After almost 10 years as a trial lawyer in El Paso, Barrow’s plans changed again. He became chief executive officer of Rescue Mission of El Paso, an organization that provides shelter, meals, Christian services and relapse prevention programs to El Paso’s homeless.

“God called me to run a homeless shelter,” Barrow said. “And for a long time, we ran a business we called Rescue Industries. It was a furniture factory that hired only homeless people. We marketed our furniture nationwide, and in doing this we wanted to change the world’s perception of who homeless people are.”

After the Texas Department of Transportation bought out Rescue Mission’s seven acres of property in 2014, Barrow realized that replicating the furniture factory elsewhere would be too expensive. He then looked to the food service industry.

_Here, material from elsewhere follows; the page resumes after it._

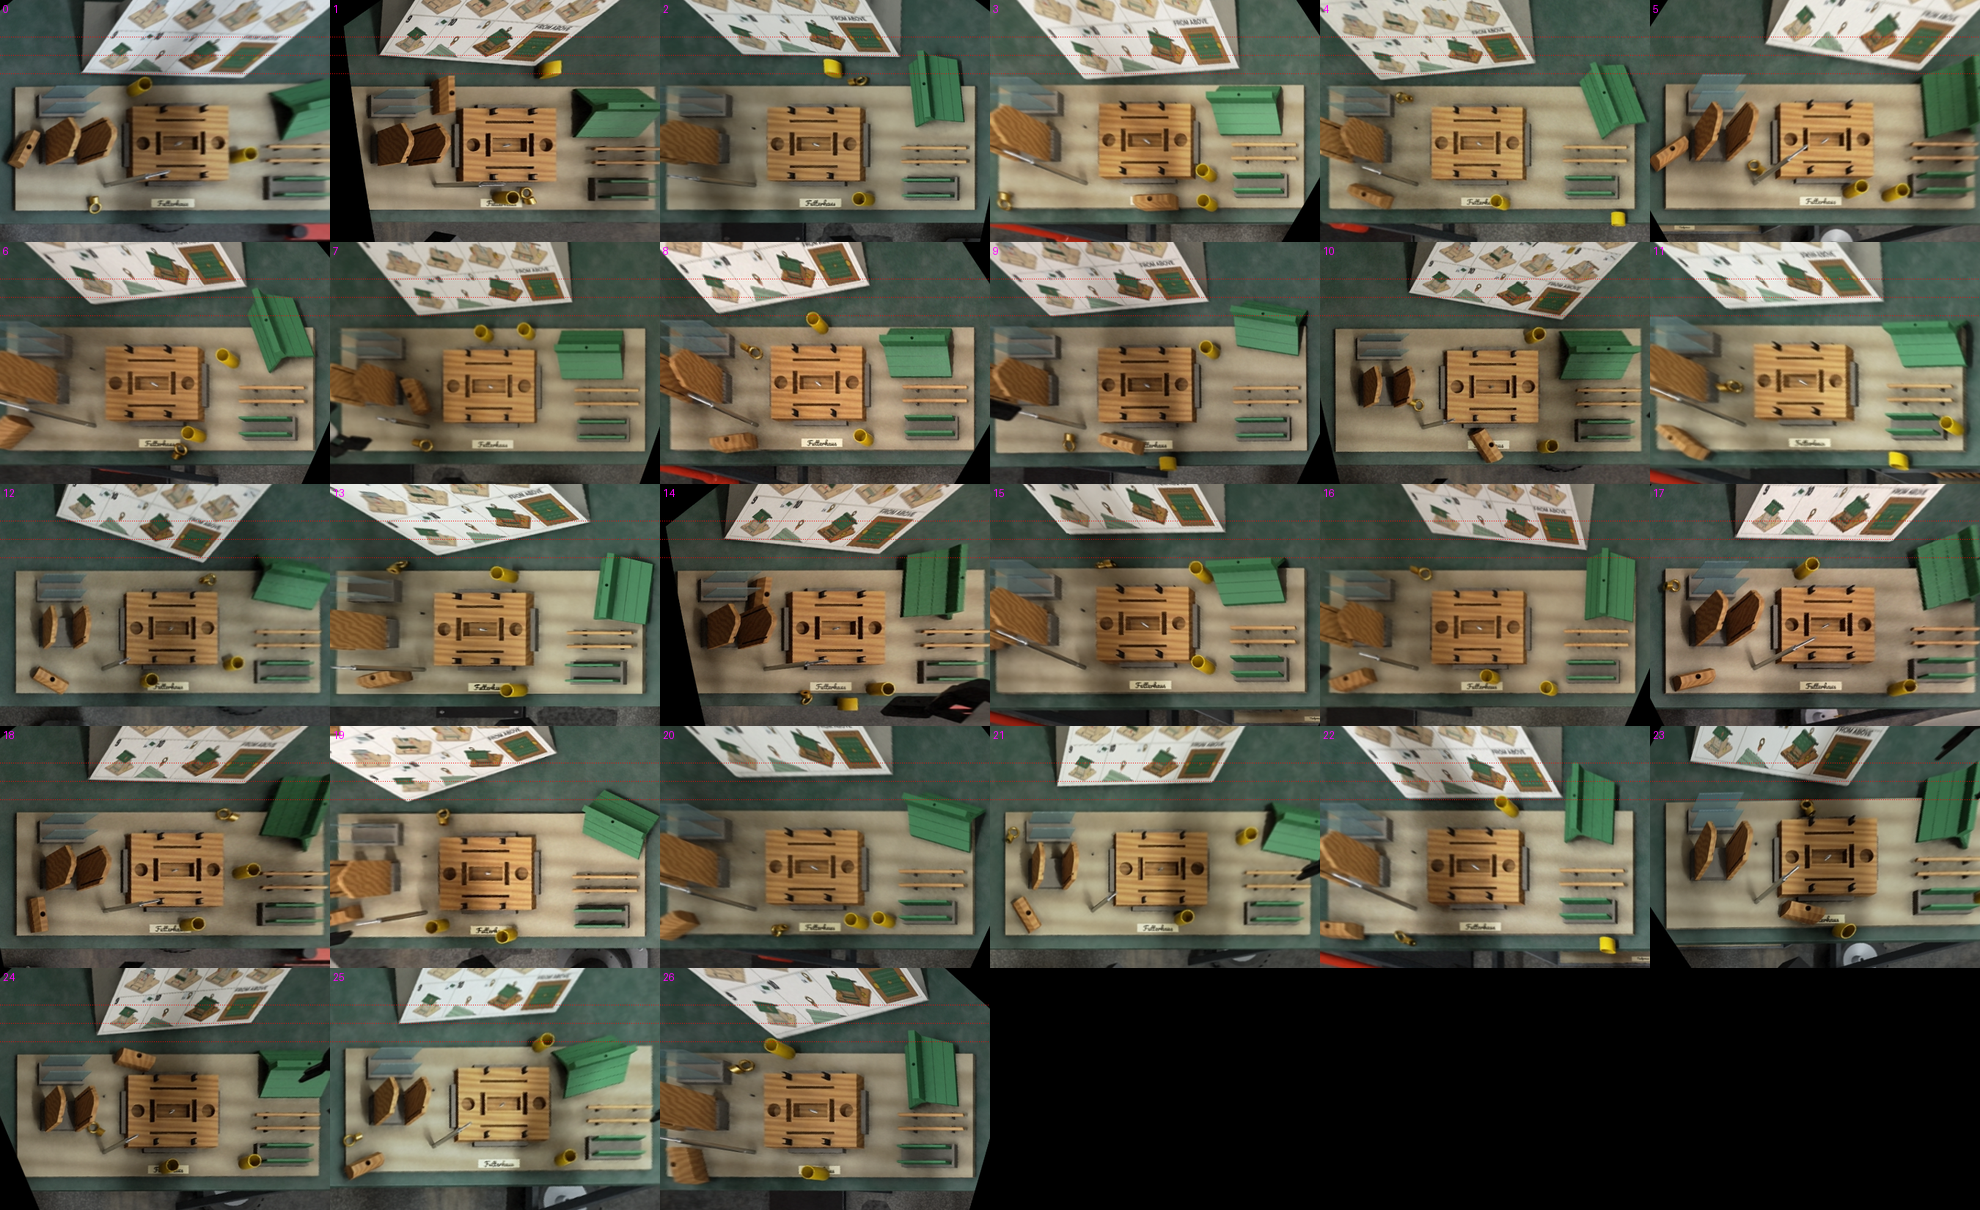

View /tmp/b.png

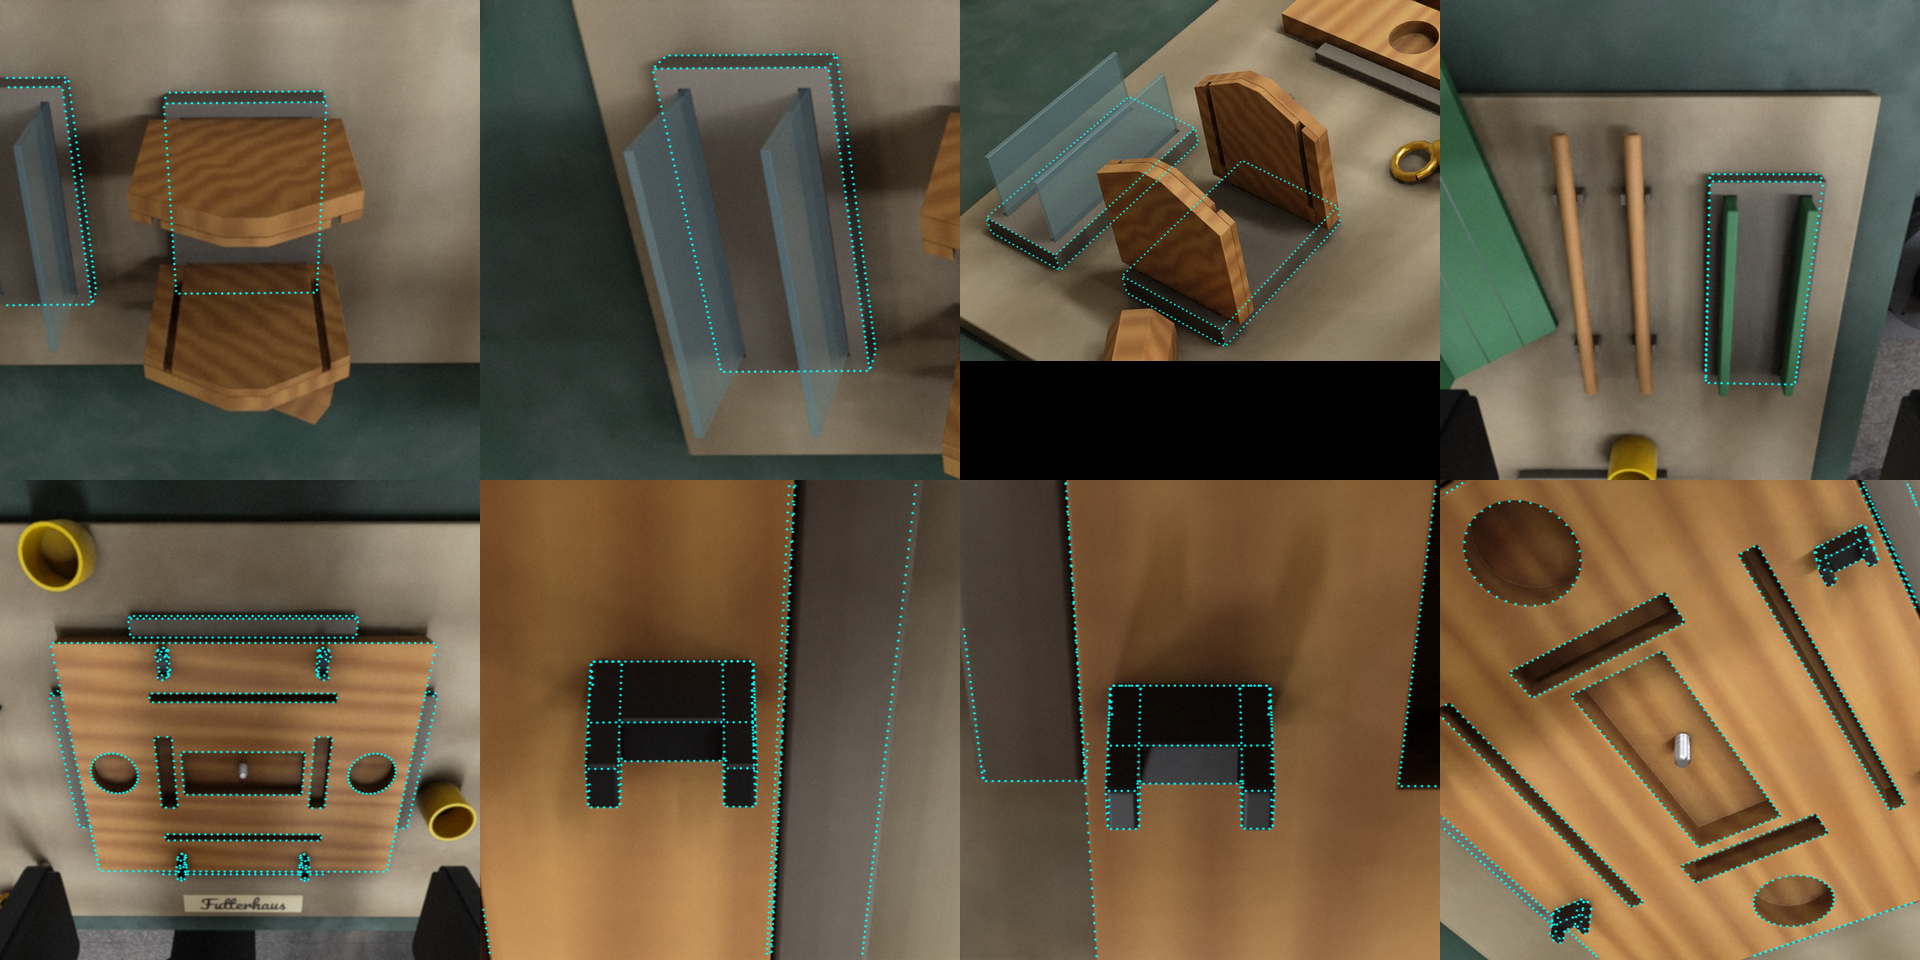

“It’s an area where there will always be jobs,” Barrow said. “So the social enterprise is that we’ll take folks who come through the rescue mission, many of whom are graduates of the drug and alcohol addiction program, and we are going to put them to work at Hallelujah BBQ.”

Juicy copy

Barrow founded Hallelujah BBQ through Rescue Mission first as a catering business, and now plans to expand it into a restaurant completely staffed by mission residents. Despite his extensive reading on the subject, opening and running a restaurant will present something of a learning curve. Barbecue, however, is right in Barrow’s wheelhouse.

“I’ve studied the art of barbeque for 40 years,” he said. “I can probably cook the finest beef brisket you will taste east of Austin. I have spied on every barbeque restaurant within 200 miles of El Paso, and we can beat them all.”

Hallelujah BBQ is scheduled to open in El Paso in early 2017.